2017 Tax Law Changes to Deductions

The 2017 tax law changes (in the Tax Cuts and Jobs Act) have affected an employee's ability to deduct unreimbursed business expenses. These changes are effective for tax years 2018 through 2025. Your choice of who should own a car for business might be affected by these changes.

Employees may no longer deduct unreimbursed business expenses, including those for business driving, on their personal tax returns. The IRS has eliminated all miscellaneous deductions (the category where unreimbursed business expenses fall).

All reimbursed business expenses are now taxable to employees. This includes employee expenses for business driving. These payments are considered employee benefits, and they are subject to withholding for federal income taxes, FICA taxes, and unemployment taxes, and they must be reported on W-2 forms.

Payments to employees for car expenses are still deductible to employers as business expenses.

Employees who drive company vehicles can take a deduction for expenses they incur while driving on company business, but NOT for personal driving. To be deductible, these expenses must be unreimbursed by the company.

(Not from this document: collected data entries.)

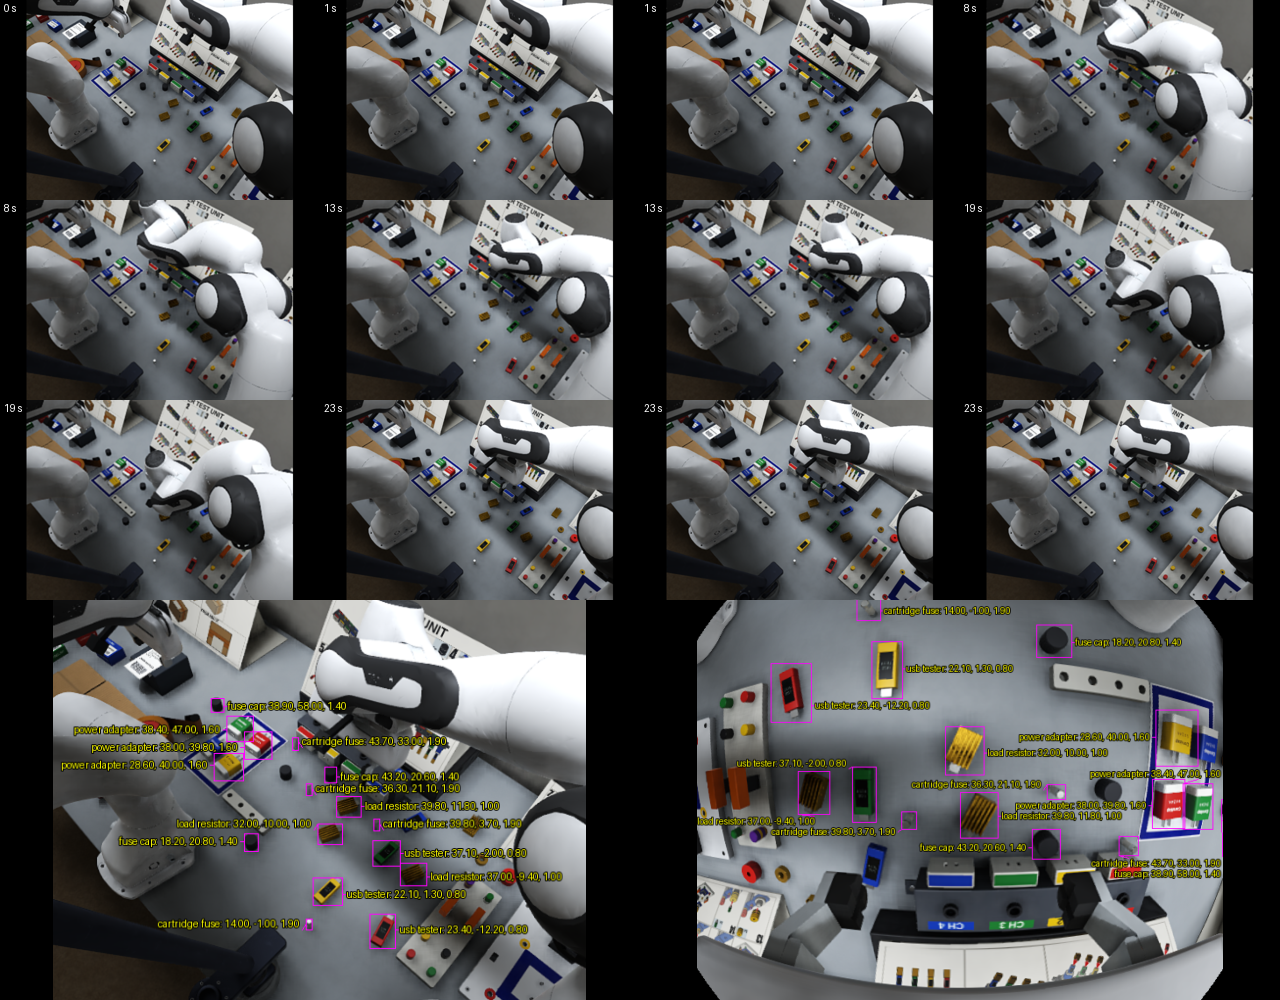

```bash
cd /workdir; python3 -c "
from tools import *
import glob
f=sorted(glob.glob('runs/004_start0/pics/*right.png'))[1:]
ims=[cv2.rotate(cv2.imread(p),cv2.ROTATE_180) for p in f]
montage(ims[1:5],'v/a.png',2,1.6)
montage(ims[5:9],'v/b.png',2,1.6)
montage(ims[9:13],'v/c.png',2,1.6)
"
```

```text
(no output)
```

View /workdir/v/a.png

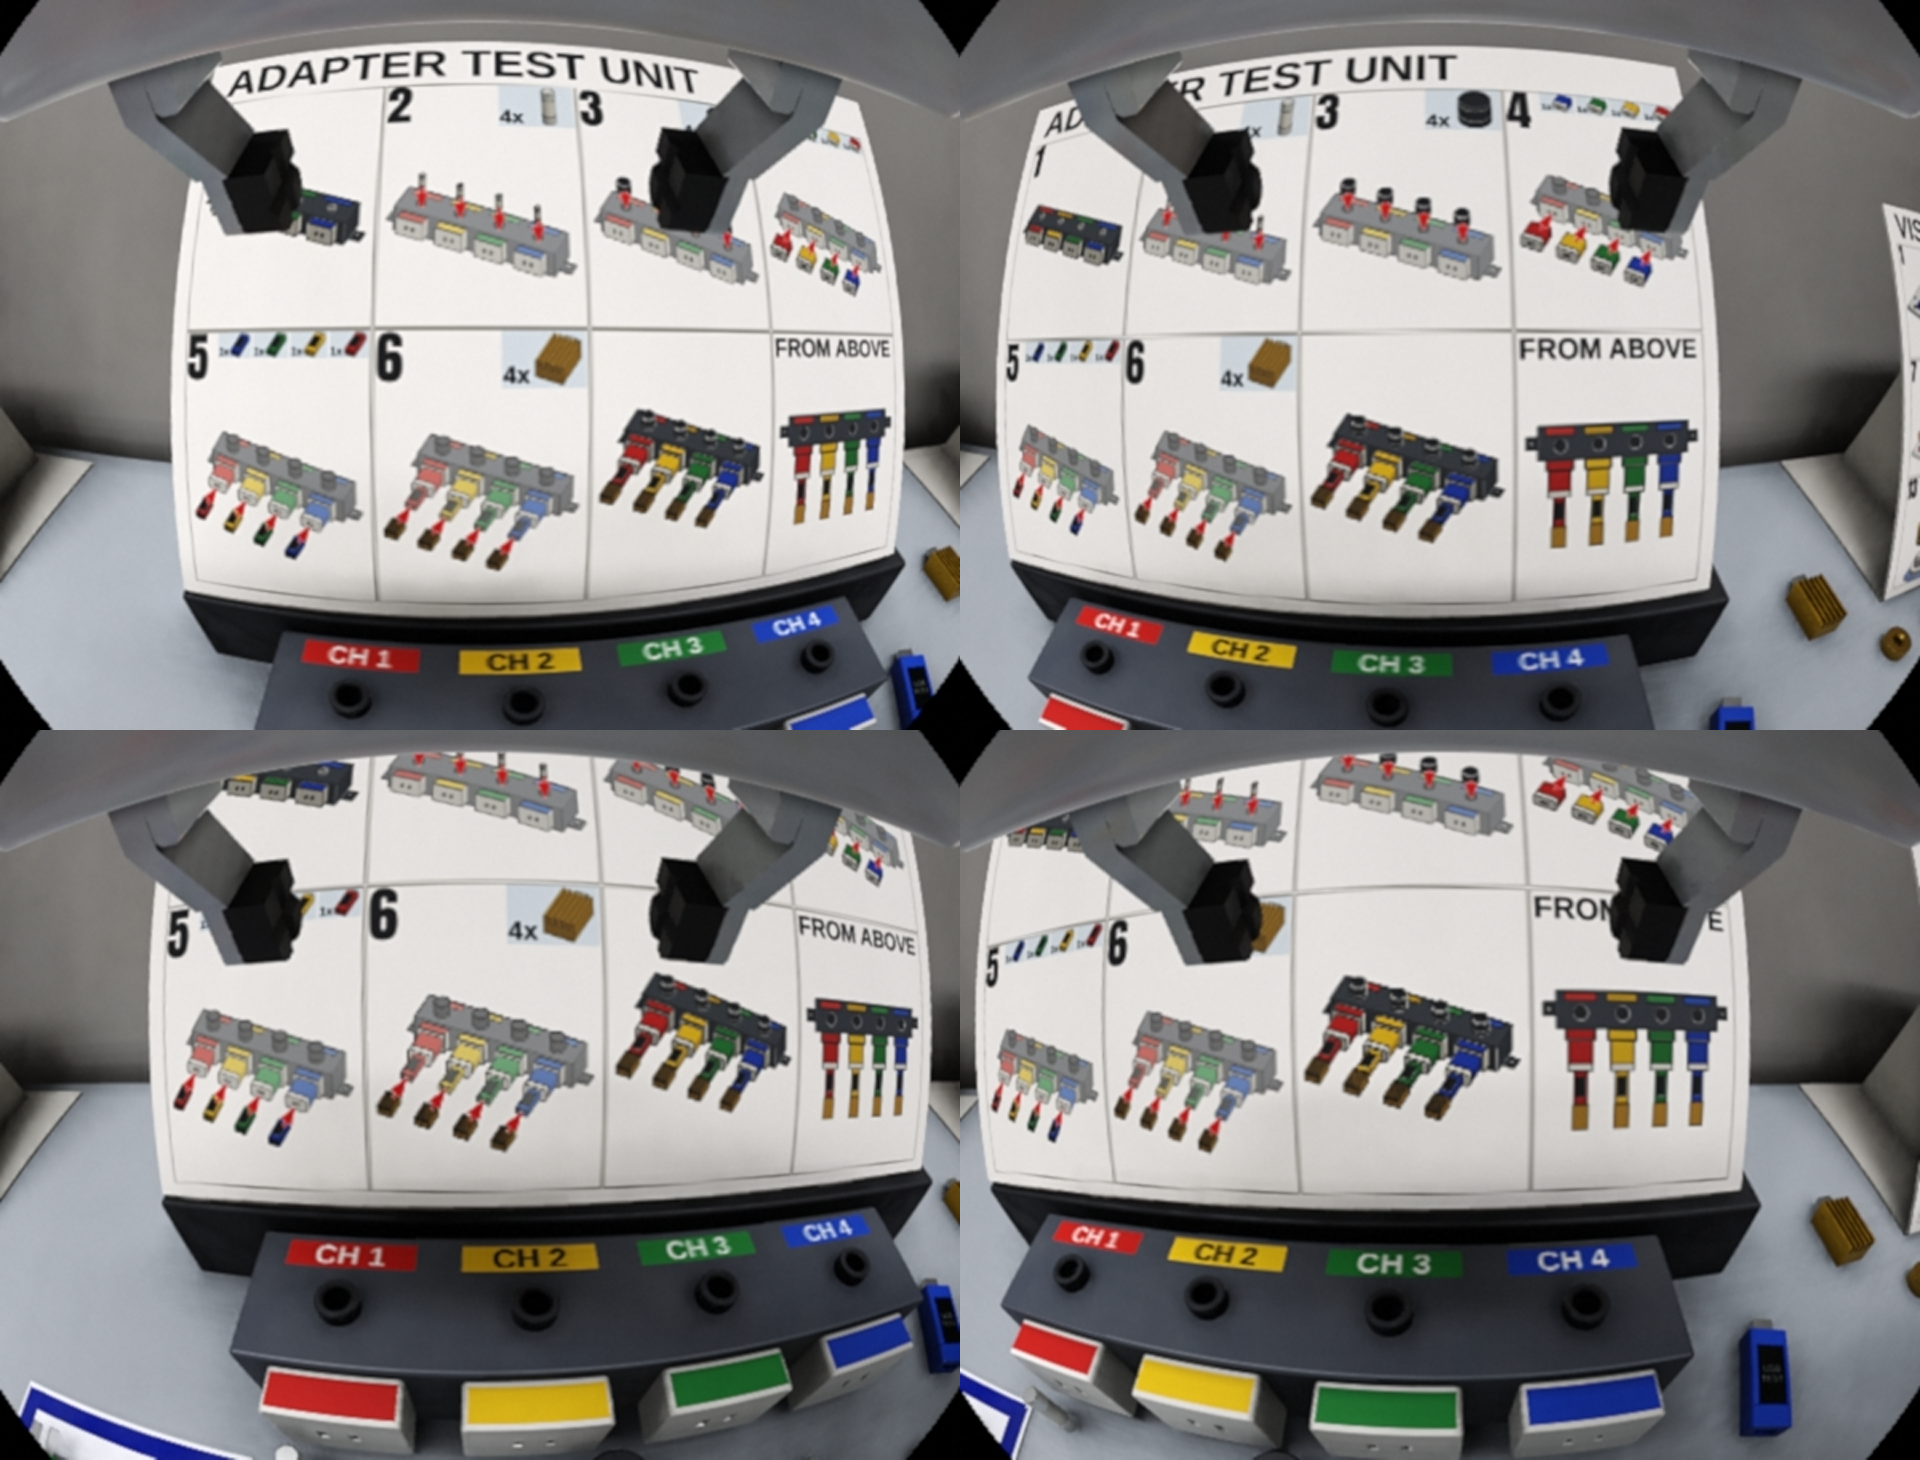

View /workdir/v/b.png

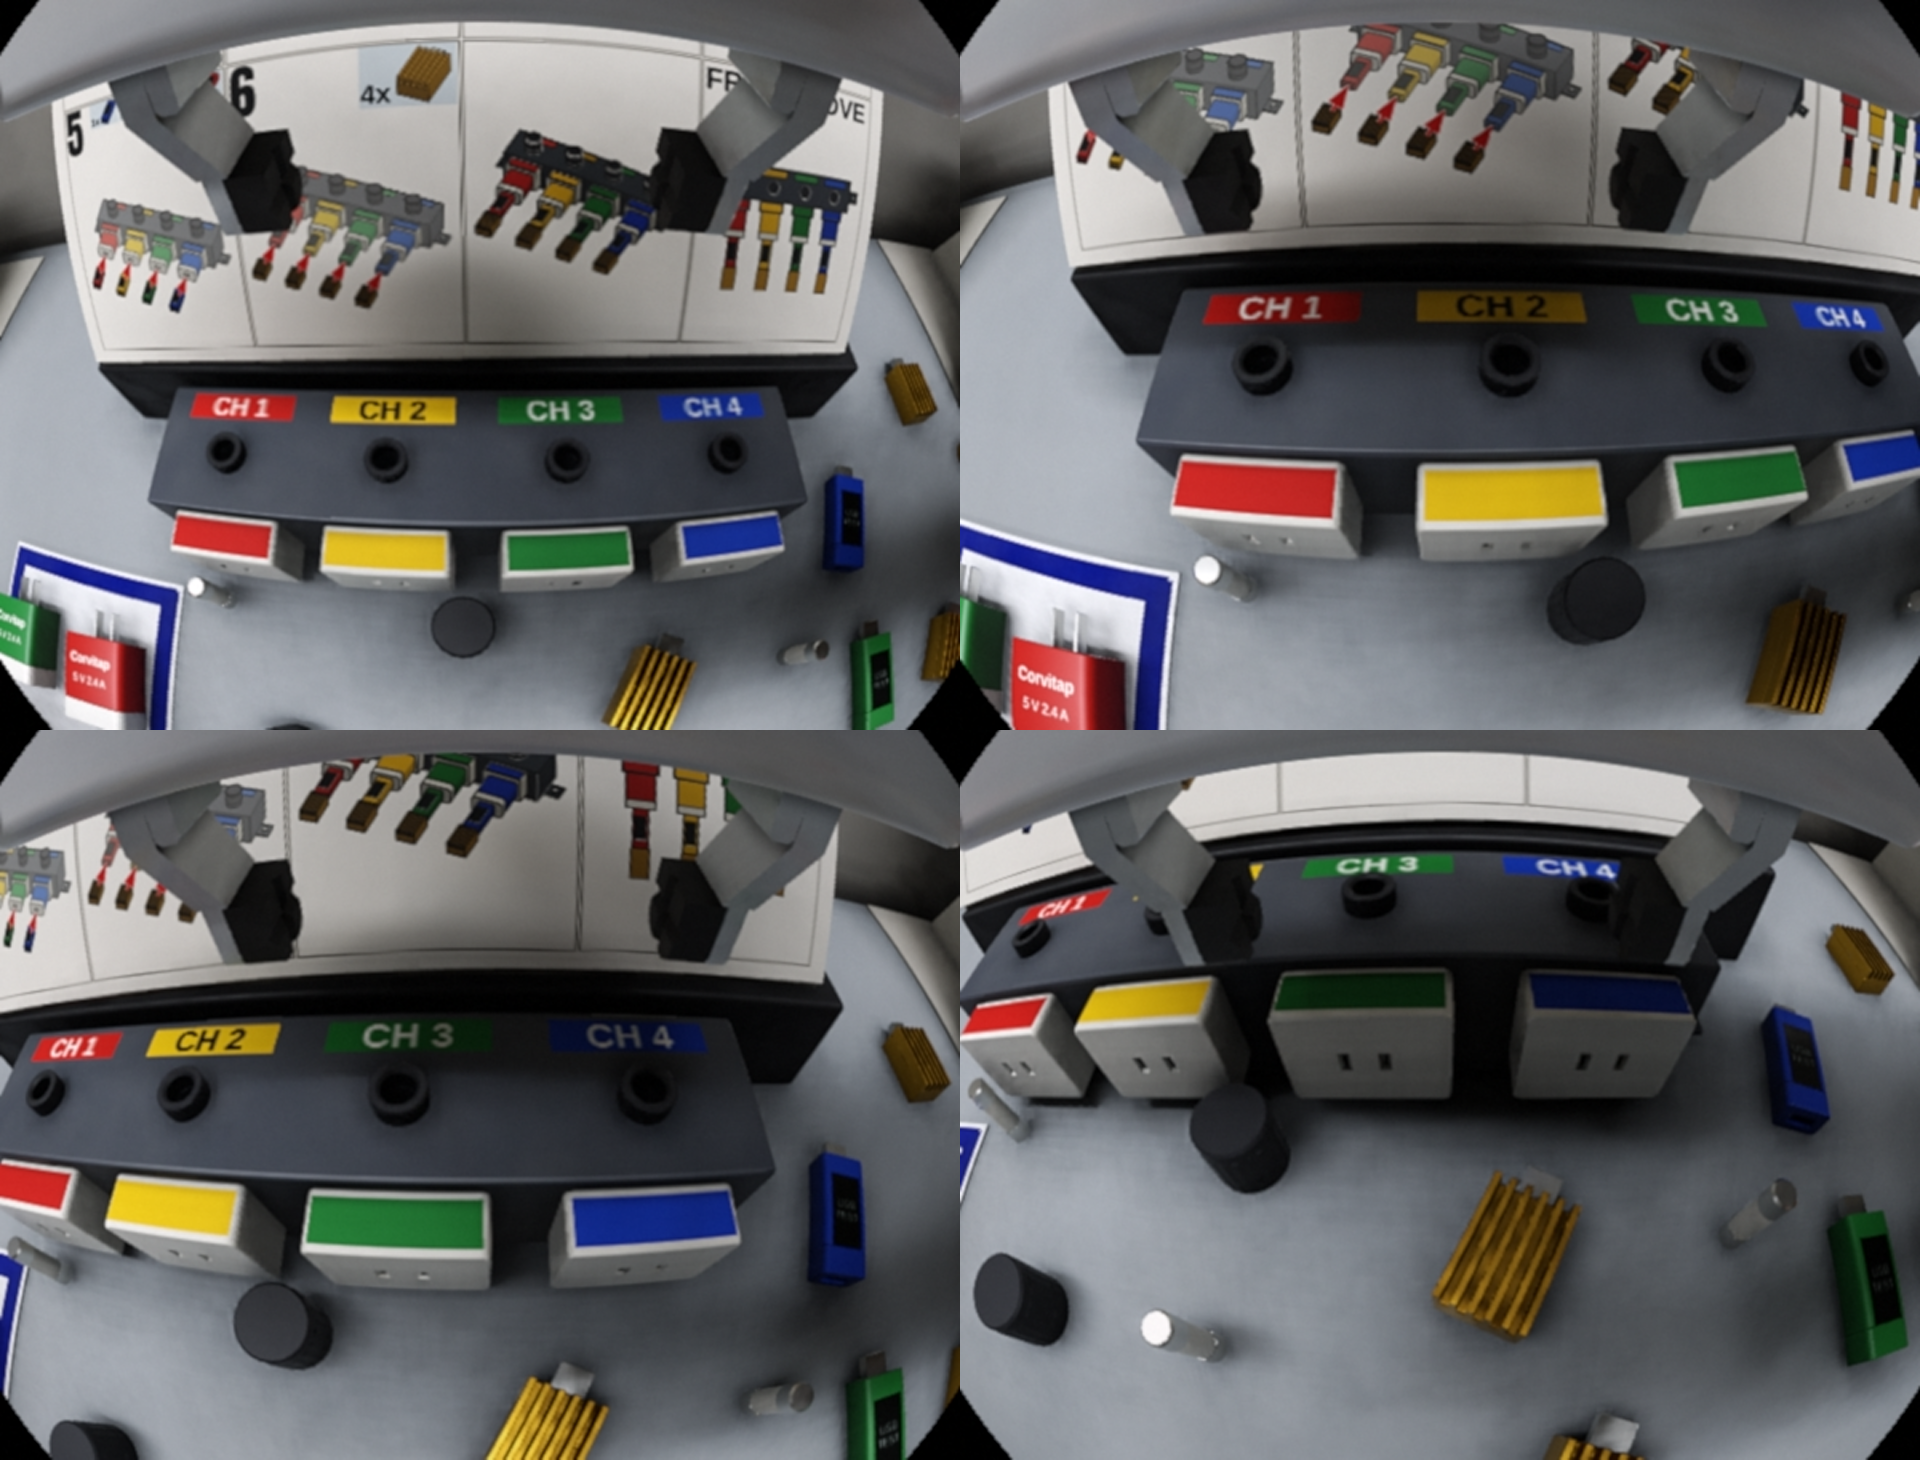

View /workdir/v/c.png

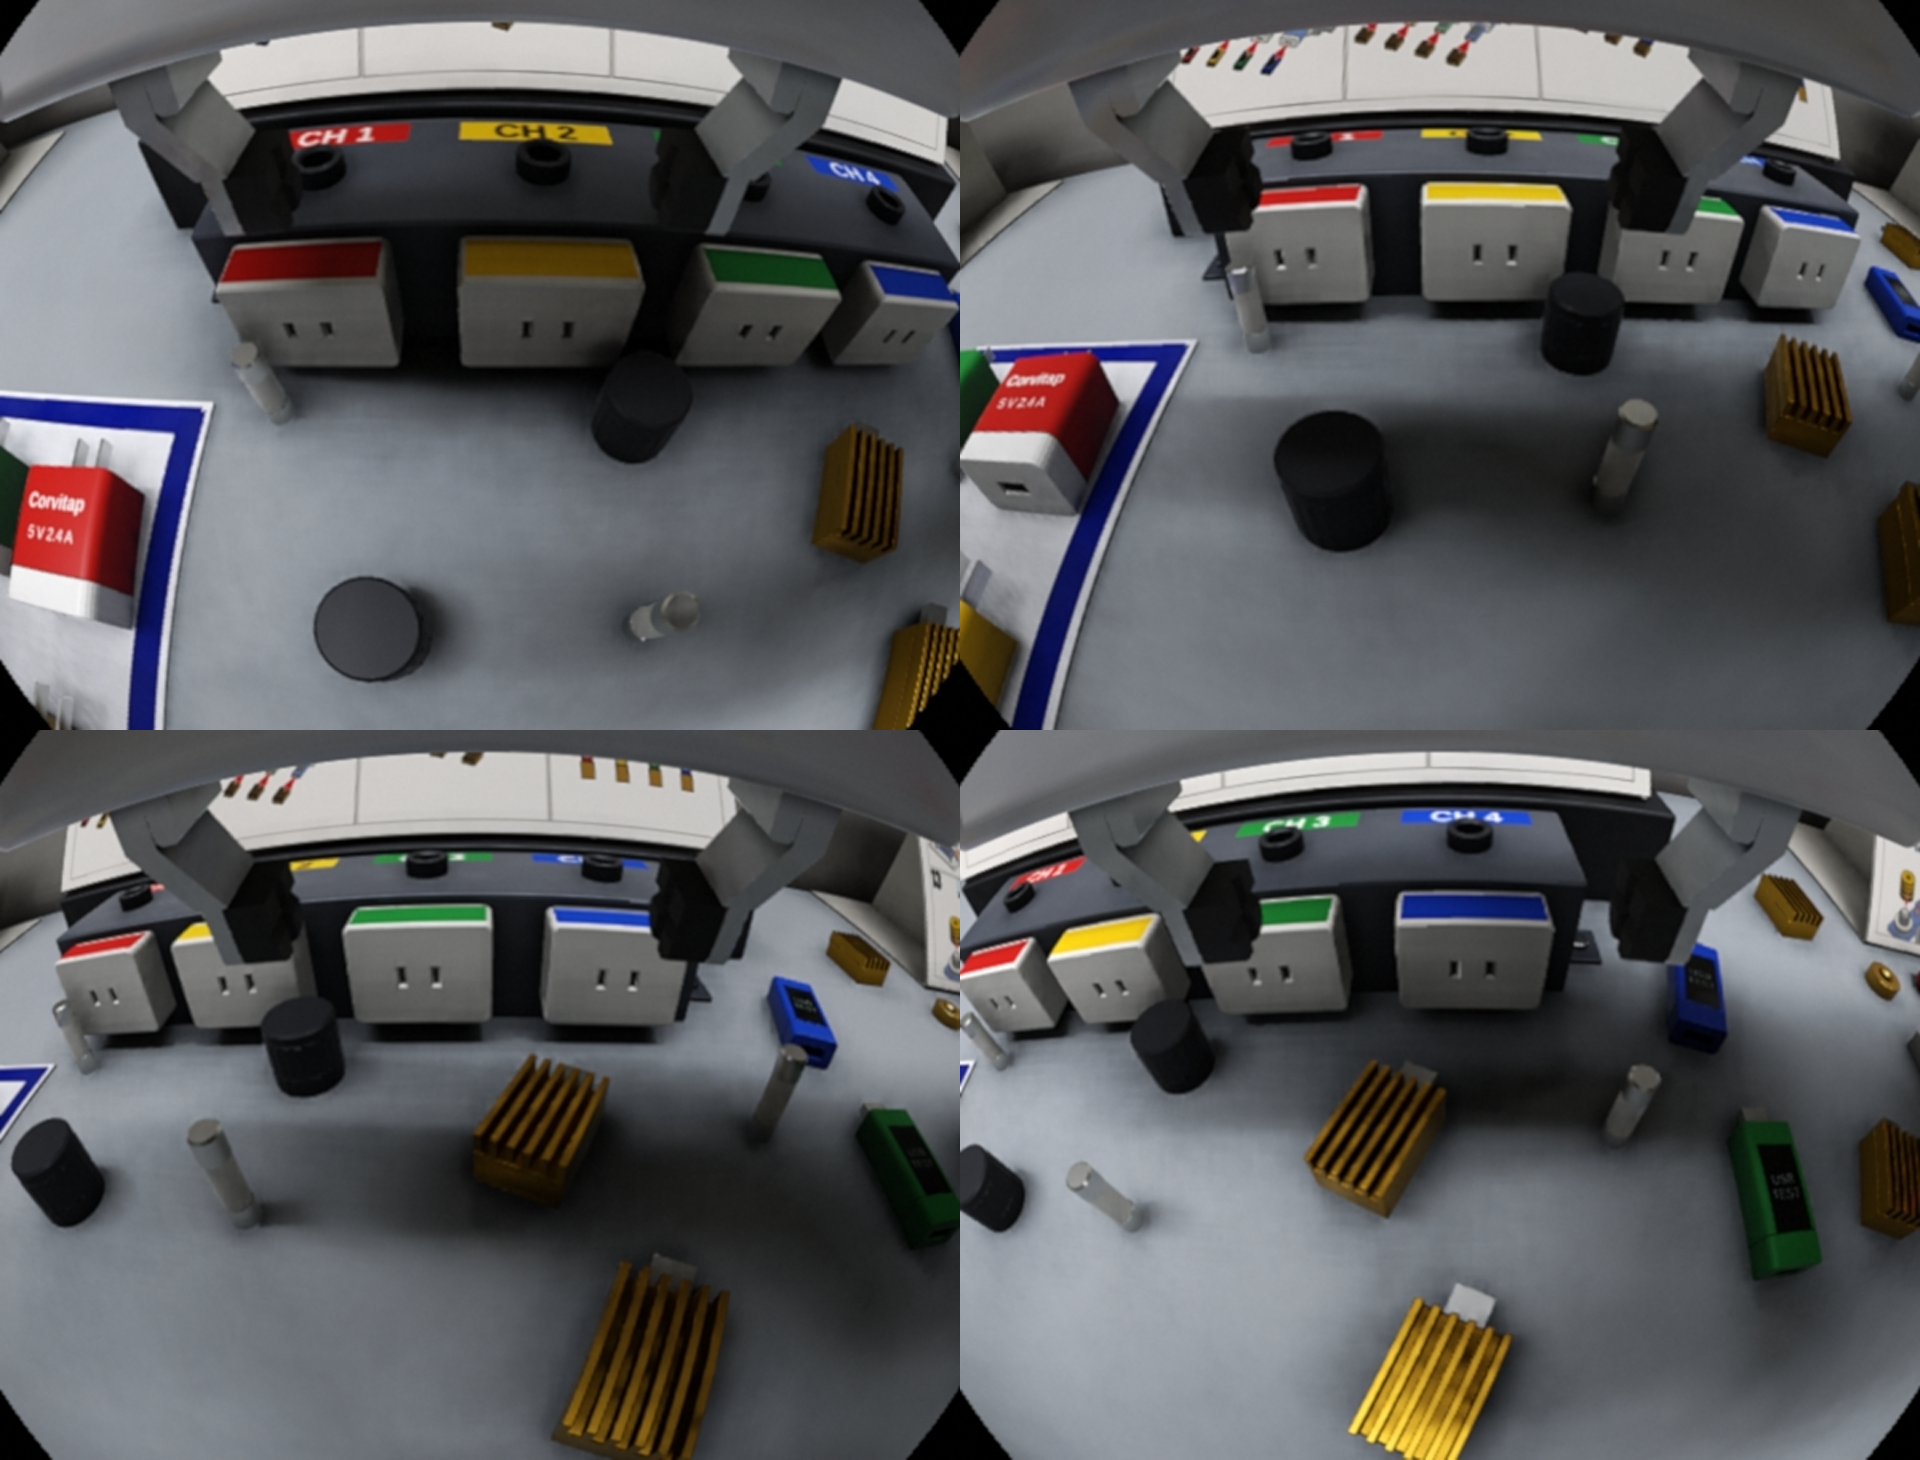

Remember that, when it comes to costs for business vehicles, you as the business owner can deduct these employee car use costs, and they are tax-free to the employee. 

Leasing vs. Buying a Car for Business Use

The same factors may apply if a business decides to lease a car for employee business use. If you lease a car for an employee, you don't have much control over how much mileage the employee puts on that car. Many car lease terms have mileage restrictions.

If you (as the owner) drives a leased car, you may be able to control personal use and keep costs down. Every situation is different, but consider leased cars as perks for owners and executives, and buy cars if employees will be driving them.